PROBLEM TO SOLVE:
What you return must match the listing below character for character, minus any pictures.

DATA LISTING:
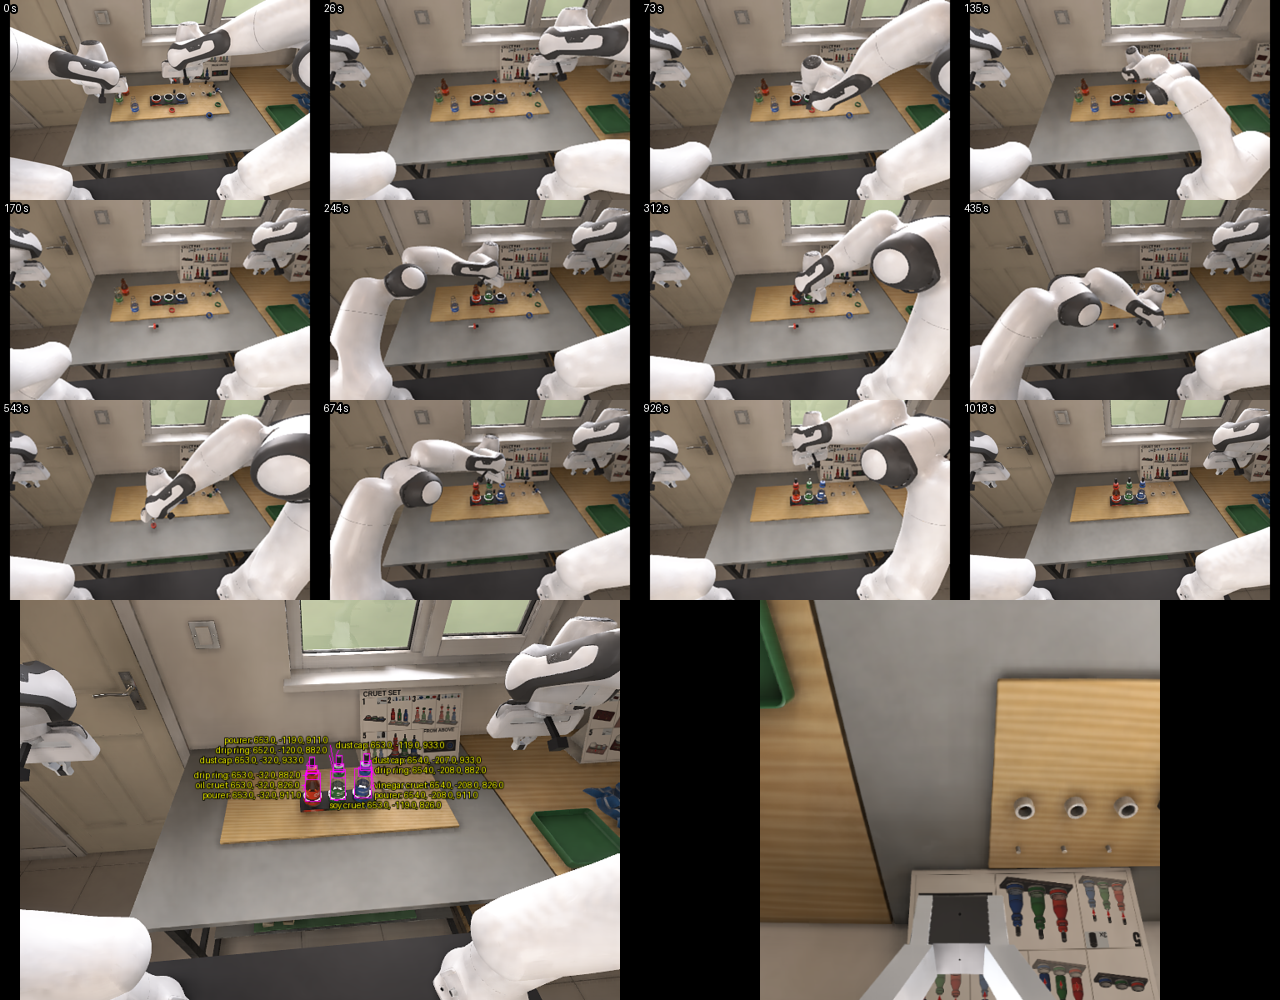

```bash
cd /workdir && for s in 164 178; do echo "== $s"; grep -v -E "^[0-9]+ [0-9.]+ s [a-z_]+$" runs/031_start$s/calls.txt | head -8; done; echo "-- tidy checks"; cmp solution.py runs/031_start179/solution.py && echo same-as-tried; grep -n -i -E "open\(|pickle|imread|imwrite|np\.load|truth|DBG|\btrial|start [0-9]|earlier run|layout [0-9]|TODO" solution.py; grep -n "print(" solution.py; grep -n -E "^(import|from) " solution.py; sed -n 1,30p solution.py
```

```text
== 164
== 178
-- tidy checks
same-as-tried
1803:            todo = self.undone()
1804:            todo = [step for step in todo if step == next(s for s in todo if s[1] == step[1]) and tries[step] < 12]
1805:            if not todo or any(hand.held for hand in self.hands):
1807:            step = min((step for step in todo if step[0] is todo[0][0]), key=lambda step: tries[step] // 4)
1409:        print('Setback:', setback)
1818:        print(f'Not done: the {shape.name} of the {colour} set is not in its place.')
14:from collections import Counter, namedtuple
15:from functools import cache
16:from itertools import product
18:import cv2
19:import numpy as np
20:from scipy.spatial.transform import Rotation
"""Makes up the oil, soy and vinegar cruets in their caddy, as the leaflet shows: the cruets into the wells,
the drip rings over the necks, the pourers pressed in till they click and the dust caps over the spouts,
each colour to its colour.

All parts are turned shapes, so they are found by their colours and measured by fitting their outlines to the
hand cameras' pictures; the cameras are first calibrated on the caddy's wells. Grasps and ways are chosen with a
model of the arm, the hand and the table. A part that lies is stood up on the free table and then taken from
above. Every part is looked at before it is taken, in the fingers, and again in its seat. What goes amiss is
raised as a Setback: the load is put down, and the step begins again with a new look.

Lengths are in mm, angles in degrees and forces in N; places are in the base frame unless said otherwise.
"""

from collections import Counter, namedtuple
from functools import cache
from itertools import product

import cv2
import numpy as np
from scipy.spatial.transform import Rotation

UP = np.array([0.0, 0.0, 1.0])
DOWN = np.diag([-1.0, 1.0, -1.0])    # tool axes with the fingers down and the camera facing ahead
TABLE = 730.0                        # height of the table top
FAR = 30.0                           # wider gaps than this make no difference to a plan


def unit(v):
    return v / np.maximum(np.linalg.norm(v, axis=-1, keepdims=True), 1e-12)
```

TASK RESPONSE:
```bash
cd /workdir && for s in 164 178; do echo "== $s"; grep -v -E "^[0-9]+ [0-9.]+ s [a-z_]+$" runs/031_start$s/calls.txt | head -8; done; echo "-- tidy checks"; cmp solution.py runs/031_start179/solution.py && echo same-as-tried; grep -n -i -E "open\(|pickle|imread|imwrite|np\.load|truth|DBG|\btrial|start [0-9]|earlier run|layout [0-9]|TODO" solution.py; grep -n "print(" solution.py; grep -n -E "^(import|from) " solution.py; sed -n 1,30p solution.py
```

```text
== 164
== 178
-- tidy checks
same-as-tried
1803:            todo = self.undone()
1804:            todo = [step for step in todo if step == next(s for s in todo if s[1] == step[1]) and tries[step] < 12]
1805:            if not todo or any(hand.held for hand in self.hands):
1807:            step = min((step for step in todo if step[0] is todo[0][0]), key=lambda step: tries[step] // 4)
1409:        print('Setback:', setback)
1818:        print(f'Not done: the {shape.name} of the {colour} set is not in its place.')
14:from collections import Counter, namedtuple
15:from functools import cache
16:from itertools import product
18:import cv2
19:import numpy as np
20:from scipy.spatial.transform import Rotation
"""Makes up the oil, soy and vinegar cruets in their caddy, as the leaflet shows: the cruets into the wells,
the drip rings over the necks, the pourers pressed in till they click and the dust caps over the spouts,
each colour to its colour.

All parts are turned shapes, so they are found by their colours and measured by fitting their outlines to the
hand cameras' pictures; the cameras are first calibrated on the caddy's wells. Grasps and ways are chosen with a
model of the arm, the hand and the table. A part that lies is stood up on the free table and then taken from
above. Every part is looked at before it is taken, in the fingers, and again in its seat. What goes amiss is
raised as a Setback: the load is put down, and the step begins again with a new look.

Lengths are in mm, angles in degrees and forces in N; places are in the base frame unless said otherwise.
"""

from collections import Counter, namedtuple
from functools import cache
from itertools import product

import cv2
import numpy as np
from scipy.spatial.transform import Rotation

UP = np.array([0.0, 0.0, 1.0])
DOWN = np.diag([-1.0, 1.0, -1.0])    # tool axes with the fingers down and the camera facing ahead
TABLE = 730.0                        # height of the table top
FAR = 30.0                           # wider gaps than this make no difference to a plan


def unit(v):
    return v / np.maximum(np.linalg.norm(v, axis=-1, keepdims=True), 1e-12)
```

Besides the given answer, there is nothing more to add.